The great philosopher David Hume (1711–76) was a close friend of Adam

Smith and was highly influential in his limited writings on trade and

money. Smith identified his Scottish friend as “by far the most illustrious

philosopher and historian” of his age (Fitzgibbons 1995, 9) and “nearly

to the idea of a perfectly wise and virtuous man, as perhaps the nature

of human frailty will permit” (Smith 1947, 248). Hume opposed ascetic

self-denial and endorsed luxury and the materialistic good life.

Like Smith, Hume condemned the mercantilist restraints on international

trade. Using his famous “specie-flow” mechanism, Hume

proved that attempts to restrict imports and increase specie (precious

metals) inflow would backfire. Import restrictions would raise domestic

prices, which in turn would reduce exports, increase imports, and

generate a return outflow of specie.

Hume also debunked mercantilist claims that acquiring more specie

would lower interest rates and promote prosperity. Hume made the

classical argument that real interest rates are determined by the supply

of saving and capital, not by the money supply. An adherent to

the quantity theory of money, Hume felt that an artificial expansion

of the money supply would simply raise prices.

Smith’s close friendship with Hume caused many observers to

conclude that he endorsed Hume’s antireligious rebellion and his

purely secular commercial society. They point to the fact that God is

not mentioned in The Wealth of Nations. However, as noted earlier,

Smith did not abandon his religious beliefs. His Theory of Moral

Sentiments, which he edited again after the publication of The Wealth

of Nations, makes numerous references to God and religion.

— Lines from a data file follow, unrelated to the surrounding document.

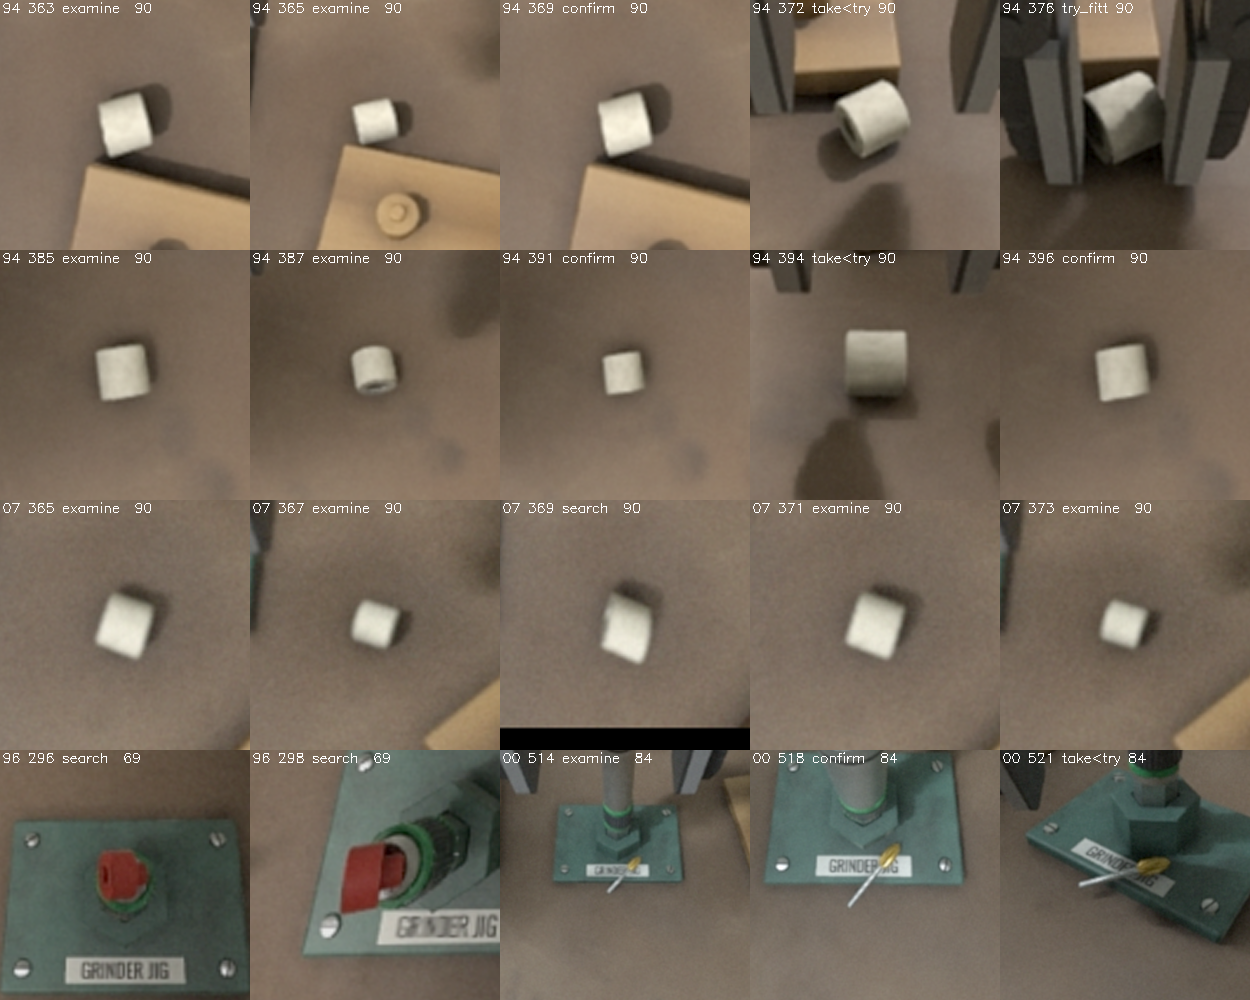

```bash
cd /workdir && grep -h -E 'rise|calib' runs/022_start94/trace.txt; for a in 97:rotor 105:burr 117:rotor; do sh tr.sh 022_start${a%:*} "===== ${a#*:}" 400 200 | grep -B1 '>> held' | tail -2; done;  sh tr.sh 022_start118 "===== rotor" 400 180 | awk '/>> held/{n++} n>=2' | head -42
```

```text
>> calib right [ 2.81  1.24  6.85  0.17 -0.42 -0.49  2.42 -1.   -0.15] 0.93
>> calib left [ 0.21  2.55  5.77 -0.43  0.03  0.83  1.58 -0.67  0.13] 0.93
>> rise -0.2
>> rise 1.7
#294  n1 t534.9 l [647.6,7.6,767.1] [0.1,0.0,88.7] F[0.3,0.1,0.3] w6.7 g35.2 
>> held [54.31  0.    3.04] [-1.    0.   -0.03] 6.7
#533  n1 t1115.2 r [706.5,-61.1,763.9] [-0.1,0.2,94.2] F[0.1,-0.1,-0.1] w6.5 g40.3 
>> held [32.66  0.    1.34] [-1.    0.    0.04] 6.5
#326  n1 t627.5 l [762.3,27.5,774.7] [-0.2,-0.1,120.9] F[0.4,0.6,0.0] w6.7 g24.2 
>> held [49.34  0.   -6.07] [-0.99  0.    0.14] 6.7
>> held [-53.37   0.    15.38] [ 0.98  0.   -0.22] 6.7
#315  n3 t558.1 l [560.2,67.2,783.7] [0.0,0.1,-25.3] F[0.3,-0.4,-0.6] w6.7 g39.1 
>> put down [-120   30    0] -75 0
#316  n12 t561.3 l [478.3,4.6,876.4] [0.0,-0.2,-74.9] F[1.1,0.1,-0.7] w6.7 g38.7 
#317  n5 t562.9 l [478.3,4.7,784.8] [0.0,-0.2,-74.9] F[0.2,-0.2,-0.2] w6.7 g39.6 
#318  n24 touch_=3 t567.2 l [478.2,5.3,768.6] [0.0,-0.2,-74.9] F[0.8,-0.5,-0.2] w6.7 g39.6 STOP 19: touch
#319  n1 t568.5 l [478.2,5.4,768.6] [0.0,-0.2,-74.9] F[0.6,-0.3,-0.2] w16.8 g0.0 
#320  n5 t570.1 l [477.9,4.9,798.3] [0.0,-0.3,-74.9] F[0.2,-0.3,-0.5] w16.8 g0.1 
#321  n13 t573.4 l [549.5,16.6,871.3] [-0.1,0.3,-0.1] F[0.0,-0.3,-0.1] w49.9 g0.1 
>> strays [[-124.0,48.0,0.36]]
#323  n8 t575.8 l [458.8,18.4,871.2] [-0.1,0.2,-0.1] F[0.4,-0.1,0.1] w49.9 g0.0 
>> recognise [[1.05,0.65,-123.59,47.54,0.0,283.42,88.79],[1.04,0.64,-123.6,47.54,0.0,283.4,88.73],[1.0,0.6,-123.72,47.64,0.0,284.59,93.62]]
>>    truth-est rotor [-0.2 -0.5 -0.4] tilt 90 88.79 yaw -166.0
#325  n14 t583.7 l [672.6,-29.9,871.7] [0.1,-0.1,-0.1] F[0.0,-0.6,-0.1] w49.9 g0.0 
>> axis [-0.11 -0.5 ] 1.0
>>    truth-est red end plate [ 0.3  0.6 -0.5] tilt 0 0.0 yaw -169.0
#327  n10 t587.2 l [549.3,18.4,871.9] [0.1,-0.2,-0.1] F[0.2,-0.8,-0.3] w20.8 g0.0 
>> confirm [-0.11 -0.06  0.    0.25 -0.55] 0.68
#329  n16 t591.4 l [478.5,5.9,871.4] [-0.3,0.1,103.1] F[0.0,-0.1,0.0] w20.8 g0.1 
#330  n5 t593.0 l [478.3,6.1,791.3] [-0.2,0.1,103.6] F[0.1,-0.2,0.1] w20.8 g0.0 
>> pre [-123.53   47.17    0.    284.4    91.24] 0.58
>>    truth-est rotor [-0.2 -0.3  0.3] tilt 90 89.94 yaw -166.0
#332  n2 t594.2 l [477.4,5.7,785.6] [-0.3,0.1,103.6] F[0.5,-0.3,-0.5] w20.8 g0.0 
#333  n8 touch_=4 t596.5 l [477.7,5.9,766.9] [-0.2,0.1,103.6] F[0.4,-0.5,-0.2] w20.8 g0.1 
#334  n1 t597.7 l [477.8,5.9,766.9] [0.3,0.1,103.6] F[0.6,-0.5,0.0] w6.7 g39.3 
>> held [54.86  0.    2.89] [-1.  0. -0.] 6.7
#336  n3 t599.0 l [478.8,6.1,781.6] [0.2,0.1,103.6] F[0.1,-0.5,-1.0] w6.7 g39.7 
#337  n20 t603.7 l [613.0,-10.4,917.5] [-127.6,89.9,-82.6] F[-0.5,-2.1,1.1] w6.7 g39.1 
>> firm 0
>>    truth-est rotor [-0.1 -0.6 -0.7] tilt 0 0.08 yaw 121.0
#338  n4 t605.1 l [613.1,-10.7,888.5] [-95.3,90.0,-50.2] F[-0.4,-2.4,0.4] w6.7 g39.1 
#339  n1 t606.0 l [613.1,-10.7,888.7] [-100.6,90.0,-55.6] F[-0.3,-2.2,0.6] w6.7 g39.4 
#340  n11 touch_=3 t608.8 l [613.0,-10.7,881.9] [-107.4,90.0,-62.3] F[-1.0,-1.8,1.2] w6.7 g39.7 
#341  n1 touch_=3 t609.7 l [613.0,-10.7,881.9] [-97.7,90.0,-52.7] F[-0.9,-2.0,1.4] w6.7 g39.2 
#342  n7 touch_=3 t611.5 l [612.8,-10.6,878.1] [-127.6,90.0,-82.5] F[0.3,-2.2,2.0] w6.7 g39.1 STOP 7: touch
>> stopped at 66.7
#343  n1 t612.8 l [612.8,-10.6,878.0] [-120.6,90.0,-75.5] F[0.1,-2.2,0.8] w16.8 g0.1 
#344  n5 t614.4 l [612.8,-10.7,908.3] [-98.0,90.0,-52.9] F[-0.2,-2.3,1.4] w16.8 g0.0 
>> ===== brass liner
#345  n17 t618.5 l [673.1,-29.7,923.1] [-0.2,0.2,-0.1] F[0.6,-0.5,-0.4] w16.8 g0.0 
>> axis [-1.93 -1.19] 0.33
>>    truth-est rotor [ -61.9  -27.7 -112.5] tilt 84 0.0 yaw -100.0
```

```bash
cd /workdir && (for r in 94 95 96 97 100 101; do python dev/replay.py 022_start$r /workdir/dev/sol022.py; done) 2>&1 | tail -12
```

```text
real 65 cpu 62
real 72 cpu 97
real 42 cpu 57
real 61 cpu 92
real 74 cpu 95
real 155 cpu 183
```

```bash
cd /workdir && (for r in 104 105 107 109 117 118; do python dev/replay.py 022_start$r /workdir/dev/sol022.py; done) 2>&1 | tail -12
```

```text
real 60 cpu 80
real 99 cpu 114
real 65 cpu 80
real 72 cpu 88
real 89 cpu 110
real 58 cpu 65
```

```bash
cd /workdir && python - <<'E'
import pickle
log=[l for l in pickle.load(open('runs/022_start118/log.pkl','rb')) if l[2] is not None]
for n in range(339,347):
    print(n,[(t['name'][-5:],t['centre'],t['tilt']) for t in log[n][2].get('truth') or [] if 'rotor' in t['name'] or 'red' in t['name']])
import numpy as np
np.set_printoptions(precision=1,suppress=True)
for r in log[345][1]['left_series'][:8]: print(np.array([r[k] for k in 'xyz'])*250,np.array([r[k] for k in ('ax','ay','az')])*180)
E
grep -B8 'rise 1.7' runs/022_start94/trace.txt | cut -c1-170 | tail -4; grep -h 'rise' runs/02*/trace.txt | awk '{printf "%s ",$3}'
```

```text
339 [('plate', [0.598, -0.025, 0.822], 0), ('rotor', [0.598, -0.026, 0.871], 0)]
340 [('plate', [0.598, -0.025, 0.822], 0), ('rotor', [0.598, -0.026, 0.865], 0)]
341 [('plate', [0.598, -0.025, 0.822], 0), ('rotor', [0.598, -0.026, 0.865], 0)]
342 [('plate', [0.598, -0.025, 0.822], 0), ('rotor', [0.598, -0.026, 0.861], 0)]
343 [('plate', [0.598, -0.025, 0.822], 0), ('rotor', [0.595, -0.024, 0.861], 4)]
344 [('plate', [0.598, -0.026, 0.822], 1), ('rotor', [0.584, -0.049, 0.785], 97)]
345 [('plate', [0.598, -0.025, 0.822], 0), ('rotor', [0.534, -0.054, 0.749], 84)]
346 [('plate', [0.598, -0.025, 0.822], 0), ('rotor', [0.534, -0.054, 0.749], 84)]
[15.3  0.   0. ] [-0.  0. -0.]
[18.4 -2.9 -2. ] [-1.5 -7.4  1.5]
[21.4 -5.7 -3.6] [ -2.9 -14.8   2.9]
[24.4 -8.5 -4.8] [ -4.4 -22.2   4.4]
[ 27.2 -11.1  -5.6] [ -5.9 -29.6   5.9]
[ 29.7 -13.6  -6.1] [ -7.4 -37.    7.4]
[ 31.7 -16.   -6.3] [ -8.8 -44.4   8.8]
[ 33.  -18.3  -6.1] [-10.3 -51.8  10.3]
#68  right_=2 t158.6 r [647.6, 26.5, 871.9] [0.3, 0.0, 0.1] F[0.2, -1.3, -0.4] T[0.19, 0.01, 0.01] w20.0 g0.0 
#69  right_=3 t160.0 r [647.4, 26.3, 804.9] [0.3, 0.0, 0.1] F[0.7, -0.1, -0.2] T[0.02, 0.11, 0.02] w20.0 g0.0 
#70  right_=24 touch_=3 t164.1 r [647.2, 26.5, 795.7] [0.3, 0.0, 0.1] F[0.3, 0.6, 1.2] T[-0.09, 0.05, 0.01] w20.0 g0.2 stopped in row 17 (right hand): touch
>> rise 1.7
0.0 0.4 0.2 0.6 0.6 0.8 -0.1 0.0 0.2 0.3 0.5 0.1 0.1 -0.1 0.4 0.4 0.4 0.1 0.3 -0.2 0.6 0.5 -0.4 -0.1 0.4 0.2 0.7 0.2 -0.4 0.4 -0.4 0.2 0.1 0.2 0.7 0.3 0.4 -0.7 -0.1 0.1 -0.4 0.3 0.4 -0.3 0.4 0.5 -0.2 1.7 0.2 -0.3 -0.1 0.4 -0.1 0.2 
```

Smith was admittedly no longer a practicing Presbyterian, rebelling

against austere Calvinist behavior, but he was a believer, a Deist

who adopted the Stoic belief that God works through nature. As an

optimist, Smith believed in the goodness of the world and envisioned

a heaven on earth.

Benjamin Franklin

Biographers John Rae and Ian Simpson Ross give credence to the

story that the American founding father, Benjamin Franklin (1706–90),

developed a friendship with Adam Smith and had some influence on

his writing The Wealth of Nations. John Rae recounted how Franklin

visited with Smith in Scotland and London and, according to a friend

of Franklin, “Adam Smith when writing his Wealth of Nations was

in the habit of bringing chapter after chapter as he composed it to

himself [Franklin], Dr. Price, and others of the literati; then patiently

hear their observations and profit by their discussions and criticisms,

sometimes submitting to write whole chapters anew, and even to

reverse some of his propositions” (Rae 1895, 264–65; see also Ross

1995, 255–56).

In his economic writings, Franklin wrote about the advantages of

thrift, free trade, and a growing population, themes readily apparent

in The Wealth of Nations. (However, I’m not sure Smith would agree

with Franklin’s case, published in 1728, for advocating a large increase

of paper currency to stimulate trade in Pennsylvania.) Smith’s favorable

remarks toward American independence may have been due to

Franklin (Smith 1965 [1776], 557–606).